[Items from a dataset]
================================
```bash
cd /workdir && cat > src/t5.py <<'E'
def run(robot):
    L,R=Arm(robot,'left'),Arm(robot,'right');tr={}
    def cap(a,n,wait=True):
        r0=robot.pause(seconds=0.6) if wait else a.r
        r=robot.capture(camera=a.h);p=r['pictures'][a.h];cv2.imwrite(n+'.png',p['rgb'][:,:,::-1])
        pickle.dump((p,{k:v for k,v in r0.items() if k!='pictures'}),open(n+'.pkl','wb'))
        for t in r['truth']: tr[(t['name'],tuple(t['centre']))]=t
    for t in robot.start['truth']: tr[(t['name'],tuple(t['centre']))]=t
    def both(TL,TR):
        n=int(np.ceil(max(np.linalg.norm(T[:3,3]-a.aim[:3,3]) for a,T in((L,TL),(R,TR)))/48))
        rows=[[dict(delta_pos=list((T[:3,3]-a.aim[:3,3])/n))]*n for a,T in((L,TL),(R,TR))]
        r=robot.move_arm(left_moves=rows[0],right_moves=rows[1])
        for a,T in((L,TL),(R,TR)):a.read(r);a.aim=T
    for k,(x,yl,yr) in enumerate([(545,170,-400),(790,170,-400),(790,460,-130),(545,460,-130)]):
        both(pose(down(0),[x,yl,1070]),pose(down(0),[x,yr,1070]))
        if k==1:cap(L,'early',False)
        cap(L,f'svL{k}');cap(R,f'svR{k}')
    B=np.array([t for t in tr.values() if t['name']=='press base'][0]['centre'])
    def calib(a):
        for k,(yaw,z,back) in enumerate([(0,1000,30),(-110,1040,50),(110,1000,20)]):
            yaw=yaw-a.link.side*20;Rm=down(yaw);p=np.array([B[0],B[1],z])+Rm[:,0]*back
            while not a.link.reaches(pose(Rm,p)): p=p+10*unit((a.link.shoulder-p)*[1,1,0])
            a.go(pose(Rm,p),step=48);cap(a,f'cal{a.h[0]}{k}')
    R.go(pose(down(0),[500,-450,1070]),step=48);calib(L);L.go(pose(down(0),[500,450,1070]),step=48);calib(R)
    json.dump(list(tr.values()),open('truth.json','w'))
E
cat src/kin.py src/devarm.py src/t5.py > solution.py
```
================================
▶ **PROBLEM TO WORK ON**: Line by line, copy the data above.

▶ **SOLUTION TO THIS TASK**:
```bash
cd /workdir && cat > src/t5.py <<'E'
def run(robot):
    L,R=Arm(robot,'left'),Arm(robot,'right');tr={}
    def cap(a,n,wait=True):
        r0=robot.pause(seconds=0.6) if wait else a.r
        r=robot.capture(camera=a.h);p=r['pictures'][a.h];cv2.imwrite(n+'.png',p['rgb'][:,:,::-1])
        pickle.dump((p,{k:v for k,v in r0.items() if k!='pictures'}),open(n+'.pkl','wb'))
        for t in r['truth']: tr[(t['name'],tuple(t['centre']))]=t
    for t in robot.start['truth']: tr[(t['name'],tuple(t['centre']))]=t
    def both(TL,TR):
        n=int(np.ceil(max(np.linalg.norm(T[:3,3]-a.aim[:3,3]) for a,T in((L,TL),(R,TR)))/48))
        rows=[[dict(delta_pos=list((T[:3,3]-a.aim[:3,3])/n))]*n for a,T in((L,TL),(R,TR))]
        r=robot.move_arm(left_moves=rows[0],right_moves=rows[1])
        for a,T in((L,TL),(R,TR)):a.read(r);a.aim=T
    for k,(x,yl,yr) in enumerate([(545,170,-400),(790,170,-400),(790,460,-130),(545,460,-130)]):
        both(pose(down(0),[x,yl,1070]),pose(down(0),[x,yr,1070]))
        if k==1:cap(L,'early',False)
        cap(L,f'svL{k}');cap(R,f'svR{k}')
    B=np.array([t for t in tr.values() if t['name']=='press base'][0]['centre'])
    def calib(a):
        for k,(yaw,z,back) in enumerate([(0,1000,30),(-110,1040,50),(110,1000,20)]):
            yaw=yaw-a.link.side*20;Rm=down(yaw);p=np.array([B[0],B[1],z])+Rm[:,0]*back
            while not a.link.reaches(pose(Rm,p)): p=p+10*unit((a.link.shoulder-p)*[1,1,0])
            a.go(pose(Rm,p),step=48);cap(a,f'cal{a.h[0]}{k}')
    R.go(pose(down(0),[500,-450,1070]),step=48);calib(L);L.go(pose(down(0),[500,450,1070]),step=48);calib(R)
    json.dump(list(tr.values()),open('truth.json','w'))
E
cat src/kin.py src/devarm.py src/t5.py > solution.py
```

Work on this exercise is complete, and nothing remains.